The company is realigning its business targeting higher growth at Global Housing segment. This is because the company is facing headwinds related to lender-places business.

Assurant expects growth at Connected Living and Global Automotive to continue to drive top line improvement at Global Lifestyle. The company is enhancing the Connected Living platform with innovative products and services and adding new partnerships with leading brands. These initiatives are projected to double the margins in Connected Living to 8% over the long term.

The company’s inorganic growth story remains impressive, adding capabilities to its compelling product portfolio.

Assurant has a disciplined capital management policy in place. It intends to utilize 50% of its free cash flow to repurchase shares. The company also has a solid track of increasing dividend each year.  Its dividend yield of 2.6% betters the industry yield of 2.3%.

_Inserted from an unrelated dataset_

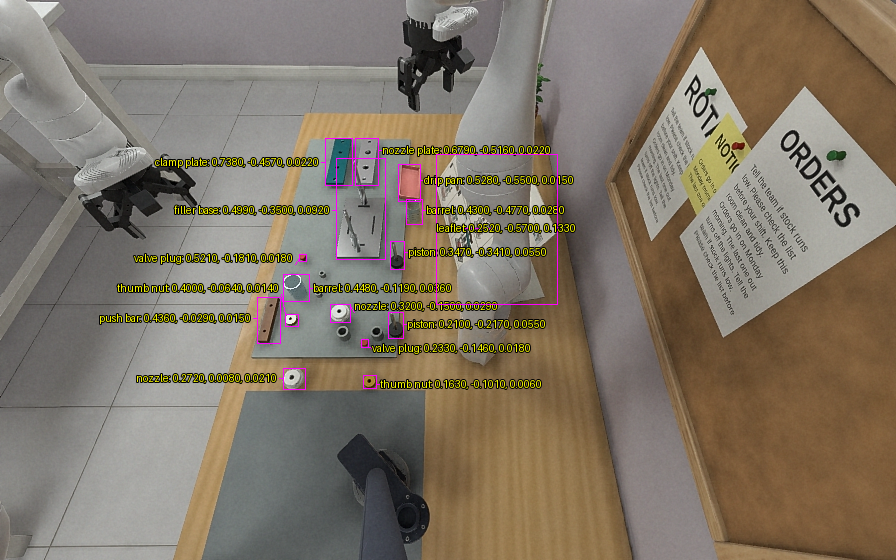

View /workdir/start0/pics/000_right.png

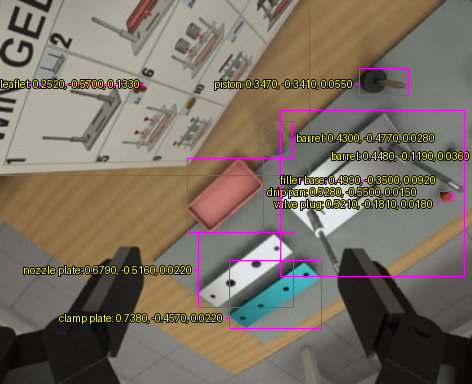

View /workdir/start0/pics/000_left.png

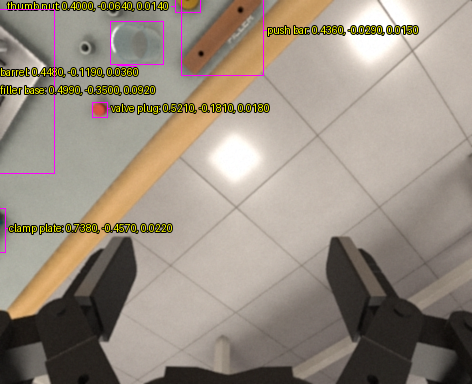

This premier provider of specialized insurance products in North America and other selected overseas markets sports an impressive VGM Score of A. Back-tested results show that stocks with a favorable Value Score of A or B coupled with a solid Zacks Rank #1 (Strong Buy) and 2 (Buy) offer the best investment opportunity.

Its valuation looks attractive at the current level as the price-to-book multiple of 1.1 is lower than the industry average of 1.3. The company has an impressive Value Score of A. Value Score helps to find undervalued stocks.

Shares of this Zacks Rank #2 insurer have lost nearly 3% in a year compared with the industry’s decrease of 22.3% and the Zacks S&P 500 composite’s decline of 6.7%.

The Zacks Consensus Estimate for 2019 earnings is pegged at $8.48 per share, indicating 44.2% year-over-year increase on 18.6% revenue growth. The company has a solid track of outperforming earnings expectations in the last eight quarters, reflecting operational excellence.  

Other Stocks to Consider

Investors interested in multiline insurers can look at MGIC Investment Corporation (MTG - Free Report) , Cigna Corporation (CI - Free Report) and MetLife, Inc. (MET - Free Report) .

MGIC Investment provides private mortgage insurance and ancillary services to lenders and government sponsored entities in the United States. The company delivered a 33.33% positive surprise in the last reported quarter. The stock sports a Zacks Rank #1. You can see the complete list of today’s Zacks #1 Rank stocks here.

Cigna provides health services such as medical, dental, behavioral health, pharmacy, vision, supplemental benefits, among others. The company delivered a 11.30% positive surprise in the last reported quarter. The stock carries a Zacks Rank #2.

MetLife engages in insurance, annuities, employee benefits, and asset management businesses. It came up with 10.40% positive surprise in the last reported quarter. The stock carries a Zacks Rank #2.